THE INDIANA CAR

Editor’s note: Following is a page from my spiritual journal.

Two days of hot driving and heavy Interstate traffic from Gainesville, Florida to Goshen, Indiana wore JK and me down.

After I had turned on water and the under sinks valves, I had adjusted the thermostat in my Indiana condo. We had dropped into bed.

The following morning I had stepped into water on the kitchen floor –the under sink valve had leaked! Added to the long drive, I was not my sunny self. Neither was my hubby. But another “oh-oh!” surprise was yet to come.

All morning, JK and I had complained to one another. By afternoon, I had unpacked Mother’s china. I carried an armload of crumpled paper to the garage. Over the top of my Indiana Ford which was sitting where I left it 6 months before, I saw Hubby setting up the new charcoal grill on our driveway. It stood not far from rear bumper of the Escape.

I shook my head to myself. What is he thinking? I hollered, “The grill is too close to the Escape!”

Ignoring me, JK continued shaking charcoal from a large bag into the grill. Did he hear me?

I raised my voice repeating, “The grill’s too close to the Ford!”

JK returned, “I’m not going to stand and grill in the hot sun! You’ll just have to move the Ford forward … there’s space.”

“Alright then!” I stomped toward the car. “But, you have to reconnect the battery. My hands are too weak.”
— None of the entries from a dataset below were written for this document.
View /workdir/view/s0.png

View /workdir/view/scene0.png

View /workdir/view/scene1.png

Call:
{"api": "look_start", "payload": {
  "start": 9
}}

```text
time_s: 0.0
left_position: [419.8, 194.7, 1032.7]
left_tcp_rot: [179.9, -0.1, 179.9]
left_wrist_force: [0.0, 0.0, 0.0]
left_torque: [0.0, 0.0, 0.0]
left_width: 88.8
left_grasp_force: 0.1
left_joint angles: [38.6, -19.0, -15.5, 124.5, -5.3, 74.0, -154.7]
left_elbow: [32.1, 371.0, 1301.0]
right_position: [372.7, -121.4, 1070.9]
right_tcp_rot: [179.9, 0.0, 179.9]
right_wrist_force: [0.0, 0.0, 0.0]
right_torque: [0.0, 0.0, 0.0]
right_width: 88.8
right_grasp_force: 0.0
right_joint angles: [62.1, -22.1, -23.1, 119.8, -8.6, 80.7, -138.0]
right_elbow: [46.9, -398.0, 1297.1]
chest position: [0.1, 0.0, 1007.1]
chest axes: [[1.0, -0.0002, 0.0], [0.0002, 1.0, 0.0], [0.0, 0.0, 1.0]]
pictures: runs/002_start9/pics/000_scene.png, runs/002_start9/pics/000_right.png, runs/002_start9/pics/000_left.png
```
Why haven’t I started the Ford yet? I muttered to myself, “Why does everything need to be done at once!”

Raising the hood, I propped it. JK ambled over to the battery side of the engine.

Pointing to the disconnected battery cord, I announced, “It’s there.”

JK leaned in to look as I explained, “Doug helped me disconnect it. He jiggled it and just lifted it off.”

With slow careful movements, JK lifted the cord.

I pointed again, “It slides on that.”

He pushed on the connection and stepped back. “There!”

Opening the car driver’s door, I slid under the wheel. Leaning forward, I reached for the key. It wasn’t there. I must have left it in Florida!

(Somehow I knew the key was not in Indiana.) But, I usually have a backup key.

JK studies the battery connection.

JK studies the battery connection.

At one time, I had taped a key to the back of my license plate.

I trotted to the rear of the car and felt behind its plate. No key. Picking up my cell, I called my cousin in a nearby town. “Hey, Julie! How are you?”

After we exchanged hellos and small talk I asked, “Did I give you and Sam an extra key to my Indiana car?”

As if trying to remember, Julie paused. “I don’t think so. Let me ask Sam.”

I heard her turn from the phone. “Sam? Did Fritzie give us an extra key to her Escape?”

Distantly I heard, “No. We have her condo key.”

Julie repeated what Sam had said. She asked, “You can’t find your key?”

“Nope! Maybe I took it to Florida. But, I usually make myself an extra key and hide it somewhere.”

In my mind I saw Julie nod. “That’s a good idea.”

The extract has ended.